Rep. Cathy McMorris Rodgers, R-Spokane, went on conservative radio host Hugh Hewitt’s show to defend the GOP proposal following the CBO report. “It is an indicator. It is something we take very seriously,” McMorris Rodgers said. But, she added, “The CBO score isn’t telling the whole story,” citing future cuts to regulations that Republicans argue will increase choices in the insurance marketplace.
Reichert, who represents Washington’s 8th Congressional District, has remained mum, declining so far to comment on the CBO numbers despite multiple requests. The former King County sheriff also has refused to attend town halls, and has been hounded by protests organized by Democratic activists eager to challenge him on the health-care plan. (He has scheduled a telephone town hall for Thursday at 5:30 p.m., according to a Facebook post.)
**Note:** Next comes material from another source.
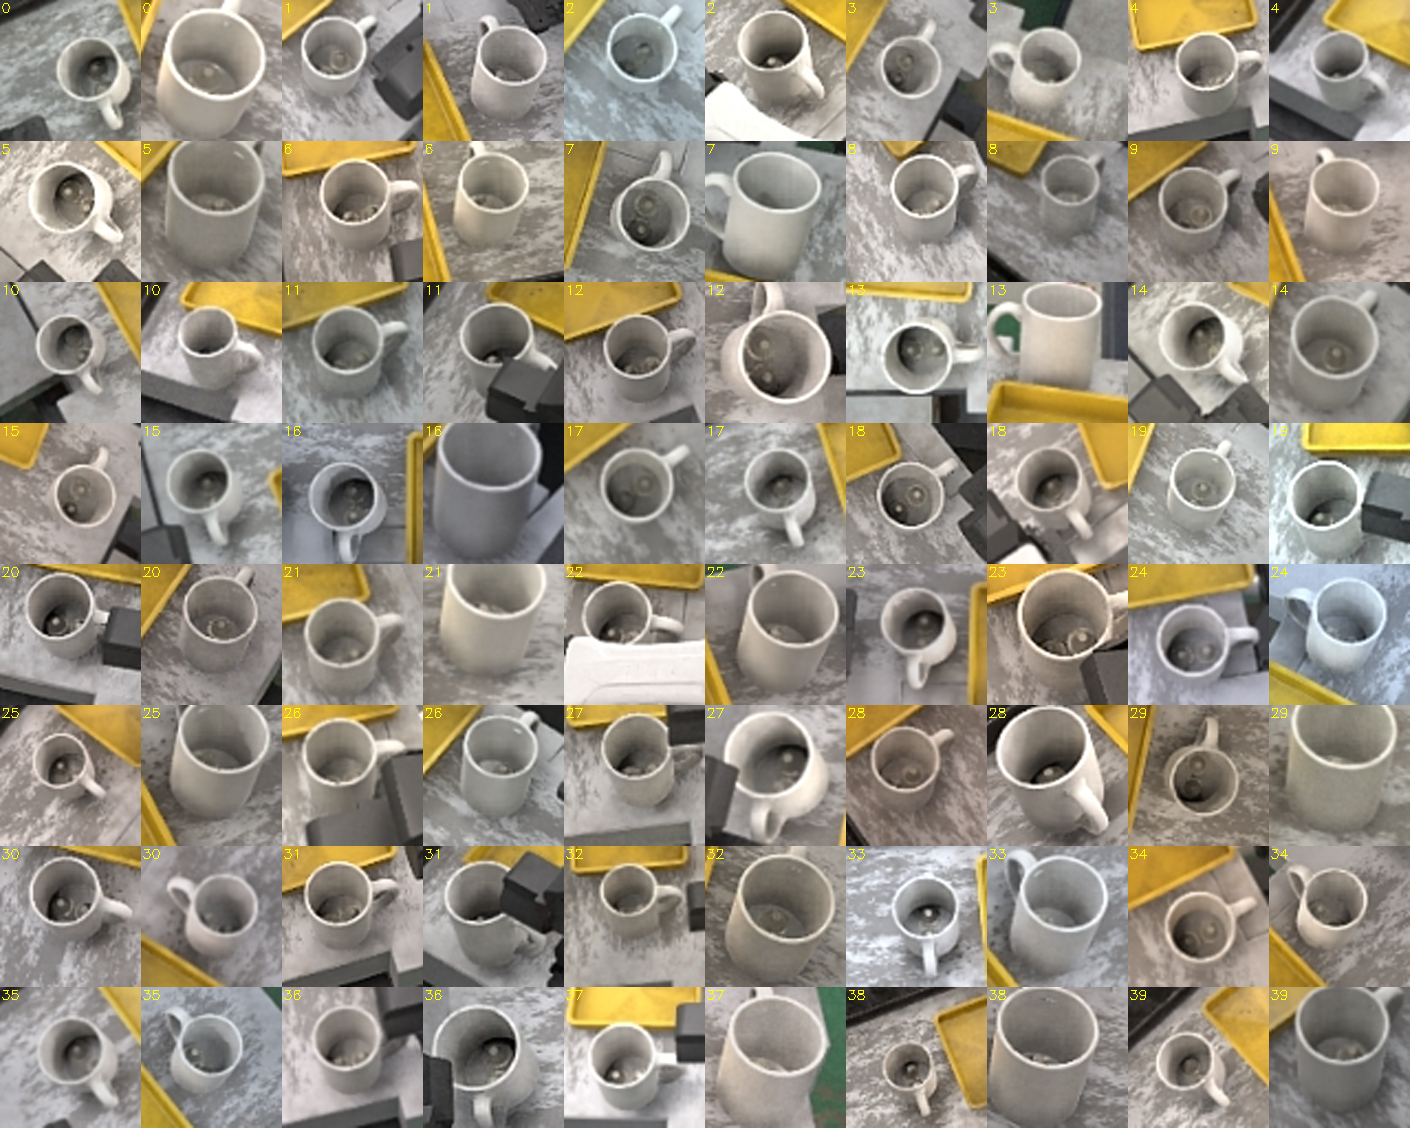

It was in lieu of hosting a public town hall that Reichert did the Feb. 23 KCTS-9 interview in which he vowed the GOP health-care plan would not cost anyone their insurance.
“I will not support a health-care bill that does not include replacement. And so when we talk about — in our office, when we talk about health care, we’re talking about repeal and replace. And it’s gonna happen. It’s gonna happen,” Reichert said during that interview.
In the past, Reichert himself has cited CBO reports which backed proposals he favored. For example, in a 2013 news release, he cited CBO research suggesting federal welfare programs were creating disincentives for poor families to get jobs.
Reichert was among the House Republicans who voted to pass the GOP health plan out of the House Ways and Means Committee last week.
Rep. Suzan DelBene, D-Medina, the other Washington representative on the panel, voted against advancing the bill, which would defang the Affordable Care Act’s central requirement that everyone buy health insurance by repealing tax fines on those who refuse to do so. The proposal also would replace income-based health subsidies with tax credits based on age, and would charge higher premiums for those who drop coverage for more than two months.
“While some may use ‘alternative facts,’ my constituents and I live in reality. And there is no denying that the CBO score confirms this is a dangerous and irresponsible bill that threatens to destabilize our nation’s health-care system, rob millions of Americans of their health insurance and raise costs for middle-class families, seniors, women and people with disabilities,” DelBene said in a statement after the CBO report was released.
In Washington state, the proposal could cause hundreds of thousands of low-wage workers to lose coverage they gained under the Obamacare Medicaid expansion, unless the state were to come up with $1.3 billion a year in cuts or taxes to preserve it, according to state officials.